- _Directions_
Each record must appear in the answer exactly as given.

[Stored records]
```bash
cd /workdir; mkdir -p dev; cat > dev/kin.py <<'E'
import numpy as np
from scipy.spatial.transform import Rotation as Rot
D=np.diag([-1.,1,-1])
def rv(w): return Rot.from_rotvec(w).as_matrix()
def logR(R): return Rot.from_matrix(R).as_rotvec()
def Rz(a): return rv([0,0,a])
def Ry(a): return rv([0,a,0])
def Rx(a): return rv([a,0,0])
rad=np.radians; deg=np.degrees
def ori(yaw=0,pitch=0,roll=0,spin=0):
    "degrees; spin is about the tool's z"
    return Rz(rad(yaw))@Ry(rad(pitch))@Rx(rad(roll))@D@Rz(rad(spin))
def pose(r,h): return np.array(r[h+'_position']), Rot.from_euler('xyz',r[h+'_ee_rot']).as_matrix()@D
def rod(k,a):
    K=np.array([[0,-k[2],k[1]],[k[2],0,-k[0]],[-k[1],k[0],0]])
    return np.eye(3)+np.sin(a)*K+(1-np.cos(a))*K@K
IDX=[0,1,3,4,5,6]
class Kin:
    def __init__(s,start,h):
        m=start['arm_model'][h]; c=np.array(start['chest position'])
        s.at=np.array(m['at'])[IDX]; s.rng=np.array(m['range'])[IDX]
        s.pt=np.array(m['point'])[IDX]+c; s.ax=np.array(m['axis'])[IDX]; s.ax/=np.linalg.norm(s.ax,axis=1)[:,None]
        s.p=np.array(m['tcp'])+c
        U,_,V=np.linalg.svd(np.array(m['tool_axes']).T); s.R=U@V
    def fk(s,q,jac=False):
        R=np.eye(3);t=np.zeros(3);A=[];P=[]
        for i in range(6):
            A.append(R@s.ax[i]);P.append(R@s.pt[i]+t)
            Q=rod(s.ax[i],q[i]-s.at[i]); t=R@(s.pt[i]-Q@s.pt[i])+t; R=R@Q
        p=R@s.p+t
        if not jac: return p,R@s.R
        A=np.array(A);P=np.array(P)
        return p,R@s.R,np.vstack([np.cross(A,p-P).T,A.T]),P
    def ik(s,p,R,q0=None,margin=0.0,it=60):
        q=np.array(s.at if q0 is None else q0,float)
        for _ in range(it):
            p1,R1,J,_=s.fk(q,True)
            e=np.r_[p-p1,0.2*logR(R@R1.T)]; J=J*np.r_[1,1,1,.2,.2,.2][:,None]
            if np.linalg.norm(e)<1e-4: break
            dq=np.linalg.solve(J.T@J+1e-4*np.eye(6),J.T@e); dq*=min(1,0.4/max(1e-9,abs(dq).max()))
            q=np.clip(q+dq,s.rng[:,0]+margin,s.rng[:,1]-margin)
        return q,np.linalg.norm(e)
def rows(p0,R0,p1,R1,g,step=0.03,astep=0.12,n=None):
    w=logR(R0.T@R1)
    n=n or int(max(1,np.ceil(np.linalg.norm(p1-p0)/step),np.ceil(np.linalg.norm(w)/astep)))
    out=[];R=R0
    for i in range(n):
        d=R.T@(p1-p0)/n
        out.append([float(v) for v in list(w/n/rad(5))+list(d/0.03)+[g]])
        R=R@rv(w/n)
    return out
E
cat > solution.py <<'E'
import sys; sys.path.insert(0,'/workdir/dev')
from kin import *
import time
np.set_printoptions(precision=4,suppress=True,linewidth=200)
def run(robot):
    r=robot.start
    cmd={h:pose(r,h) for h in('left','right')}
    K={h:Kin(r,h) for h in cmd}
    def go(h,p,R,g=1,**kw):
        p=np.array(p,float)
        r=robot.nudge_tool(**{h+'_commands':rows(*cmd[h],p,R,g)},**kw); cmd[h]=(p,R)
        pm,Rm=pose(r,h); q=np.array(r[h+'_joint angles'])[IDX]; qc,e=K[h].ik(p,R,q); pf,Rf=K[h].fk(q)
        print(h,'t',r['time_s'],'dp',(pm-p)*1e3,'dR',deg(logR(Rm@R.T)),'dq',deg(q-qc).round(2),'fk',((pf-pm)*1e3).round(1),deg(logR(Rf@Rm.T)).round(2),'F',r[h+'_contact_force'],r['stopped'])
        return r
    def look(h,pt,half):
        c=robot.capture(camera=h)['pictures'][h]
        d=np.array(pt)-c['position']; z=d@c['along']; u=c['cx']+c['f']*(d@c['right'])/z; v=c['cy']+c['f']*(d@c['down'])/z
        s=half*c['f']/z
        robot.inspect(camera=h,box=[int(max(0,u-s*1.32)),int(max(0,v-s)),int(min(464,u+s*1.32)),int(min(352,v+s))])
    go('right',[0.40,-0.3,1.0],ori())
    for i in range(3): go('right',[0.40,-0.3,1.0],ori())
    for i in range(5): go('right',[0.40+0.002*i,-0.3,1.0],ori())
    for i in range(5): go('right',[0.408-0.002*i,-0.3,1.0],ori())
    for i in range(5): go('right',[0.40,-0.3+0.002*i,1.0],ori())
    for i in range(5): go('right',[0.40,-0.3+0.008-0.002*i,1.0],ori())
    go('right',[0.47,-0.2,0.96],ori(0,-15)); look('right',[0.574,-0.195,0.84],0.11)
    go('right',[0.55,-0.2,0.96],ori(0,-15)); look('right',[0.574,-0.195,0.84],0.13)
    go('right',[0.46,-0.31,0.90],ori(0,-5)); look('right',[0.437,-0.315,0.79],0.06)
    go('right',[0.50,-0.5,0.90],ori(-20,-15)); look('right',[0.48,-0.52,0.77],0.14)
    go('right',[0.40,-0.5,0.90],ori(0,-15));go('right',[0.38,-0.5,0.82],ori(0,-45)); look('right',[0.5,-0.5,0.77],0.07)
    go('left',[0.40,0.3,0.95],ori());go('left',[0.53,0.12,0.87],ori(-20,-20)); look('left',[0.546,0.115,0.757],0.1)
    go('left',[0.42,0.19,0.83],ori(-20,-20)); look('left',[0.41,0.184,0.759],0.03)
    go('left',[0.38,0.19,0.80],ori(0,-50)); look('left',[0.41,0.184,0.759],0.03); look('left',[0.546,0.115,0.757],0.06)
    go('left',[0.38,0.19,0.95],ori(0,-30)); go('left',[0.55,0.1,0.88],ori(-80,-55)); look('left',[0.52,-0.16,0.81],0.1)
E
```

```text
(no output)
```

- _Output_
```bash
cd /workdir; mkdir -p dev; cat > dev/kin.py <<'E'
import numpy as np
from scipy.spatial.transform import Rotation as Rot
D=np.diag([-1.,1,-1])
def rv(w): return Rot.from_rotvec(w).as_matrix()
def logR(R): return Rot.from_matrix(R).as_rotvec()
def Rz(a): return rv([0,0,a])
def Ry(a): return rv([0,a,0])
def Rx(a): return rv([a,0,0])
rad=np.radians; deg=np.degrees
def ori(yaw=0,pitch=0,roll=0,spin=0):
    "degrees; spin is about the tool's z"
    return Rz(rad(yaw))@Ry(rad(pitch))@Rx(rad(roll))@D@Rz(rad(spin))
def pose(r,h): return np.array(r[h+'_position']), Rot.from_euler('xyz',r[h+'_ee_rot']).as_matrix()@D
def rod(k,a):
    K=np.array([[0,-k[2],k[1]],[k[2],0,-k[0]],[-k[1],k[0],0]])
    return np.eye(3)+np.sin(a)*K+(1-np.cos(a))*K@K
IDX=[0,1,3,4,5,6]
class Kin:
    def __init__(s,start,h):
        m=start['arm_model'][h]; c=np.array(start['chest position'])
        s.at=np.array(m['at'])[IDX]; s.rng=np.array(m['range'])[IDX]
        s.pt=np.array(m['point'])[IDX]+c; s.ax=np.array(m['axis'])[IDX]; s.ax/=np.linalg.norm(s.ax,axis=1)[:,None]
        s.p=np.array(m['tcp'])+c
        U,_,V=np.linalg.svd(np.array(m['tool_axes']).T); s.R=U@V
    def fk(s,q,jac=False):
        R=np.eye(3);t=np.zeros(3);A=[];P=[]
        for i in range(6):
            A.append(R@s.ax[i]);P.append(R@s.pt[i]+t)
            Q=rod(s.ax[i],q[i]-s.at[i]); t=R@(s.pt[i]-Q@s.pt[i])+t; R=R@Q
        p=R@s.p+t
        if not jac: return p,R@s.R
        A=np.array(A);P=np.array(P)
        return p,R@s.R,np.vstack([np.cross(A,p-P).T,A.T]),P
    def ik(s,p,R,q0=None,margin=0.0,it=60):
        q=np.array(s.at if q0 is None else q0,float)
        for _ in range(it):
            p1,R1,J,_=s.fk(q,True)
            e=np.r_[p-p1,0.2*logR(R@R1.T)]; J=J*np.r_[1,1,1,.2,.2,.2][:,None]
            if np.linalg.norm(e)<1e-4: break
            dq=np.linalg.solve(J.T@J+1e-4*np.eye(6),J.T@e); dq*=min(1,0.4/max(1e-9,abs(dq).max()))
            q=np.clip(q+dq,s.rng[:,0]+margin,s.rng[:,1]-margin)
        return q,np.linalg.norm(e)
def rows(p0,R0,p1,R1,g,step=0.03,astep=0.12,n=None):
    w=logR(R0.T@R1)
    n=n or int(max(1,np.ceil(np.linalg.norm(p1-p0)/step),np.ceil(np.linalg.norm(w)/astep)))
    out=[];R=R0
    for i in range(n):
        d=R.T@(p1-p0)/n
        out.append([float(v) for v in list(w/n/rad(5))+list(d/0.03)+[g]])
        R=R@rv(w/n)
    return out
E
cat > solution.py <<'E'
import sys; sys.path.insert(0,'/workdir/dev')
from kin import *
import time
np.set_printoptions(precision=4,suppress=True,linewidth=200)
def run(robot):
    r=robot.start
    cmd={h:pose(r,h) for h in('left','right')}
    K={h:Kin(r,h) for h in cmd}
    def go(h,p,R,g=1,**kw):
        p=np.array(p,float)
        r=robot.nudge_tool(**{h+'_commands':rows(*cmd[h],p,R,g)},**kw); cmd[h]=(p,R)
        pm,Rm=pose(r,h); q=np.array(r[h+'_joint angles'])[IDX]; qc,e=K[h].ik(p,R,q); pf,Rf=K[h].fk(q)
        print(h,'t',r['time_s'],'dp',(pm-p)*1e3,'dR',deg(logR(Rm@R.T)),'dq',deg(q-qc).round(2),'fk',((pf-pm)*1e3).round(1),deg(logR(Rf@Rm.T)).round(2),'F',r[h+'_contact_force'],r['stopped'])
        return r
    def look(h,pt,half):
        c=robot.capture(camera=h)['pictures'][h]
        d=np.array(pt)-c['position']; z=d@c['along']; u=c['cx']+c['f']*(d@c['right'])/z; v=c['cy']+c['f']*(d@c['down'])/z
        s=half*c['f']/z
        robot.inspect(camera=h,box=[int(max(0,u-s*1.32)),int(max(0,v-s)),int(min(464,u+s*1.32)),int(min(352,v+s))])
    go('right',[0.40,-0.3,1.0],ori())
    for i in range(3): go('right',[0.40,-0.3,1.0],ori())
    for i in range(5): go('right',[0.40+0.002*i,-0.3,1.0],ori())
    for i in range(5): go('right',[0.408-0.002*i,-0.3,1.0],ori())
    for i in range(5): go('right',[0.40,-0.3+0.002*i,1.0],ori())
    for i in range(5): go('right',[0.40,-0.3+0.008-0.002*i,1.0],ori())
    go('right',[0.47,-0.2,0.96],ori(0,-15)); look('right',[0.574,-0.195,0.84],0.11)
    go('right',[0.55,-0.2,0.96],ori(0,-15)); look('right',[0.574,-0.195,0.84],0.13)
    go('right',[0.46,-0.31,0.90],ori(0,-5)); look('right',[0.437,-0.315,0.79],0.06)
    go('right',[0.50,-0.5,0.90],ori(-20,-15)); look('right',[0.48,-0.52,0.77],0.14)
    go('right',[0.40,-0.5,0.90],ori(0,-15));go('right',[0.38,-0.5,0.82],ori(0,-45)); look('right',[0.5,-0.5,0.77],0.07)
    go('left',[0.40,0.3,0.95],ori());go('left',[0.53,0.12,0.87],ori(-20,-20)); look('left',[0.546,0.115,0.757],0.1)
    go('left',[0.42,0.19,0.83],ori(-20,-20)); look('left',[0.41,0.184,0.759],0.03)
    go('left',[0.38,0.19,0.80],ori(0,-50)); look('left',[0.41,0.184,0.759],0.03); look('left',[0.546,0.115,0.757],0.06)
    go('left',[0.38,0.19,0.95],ori(0,-30)); go('left',[0.55,0.1,0.88],ori(-80,-55)); look('left',[0.52,-0.16,0.81],0.1)
E
```

```text
(no output)
```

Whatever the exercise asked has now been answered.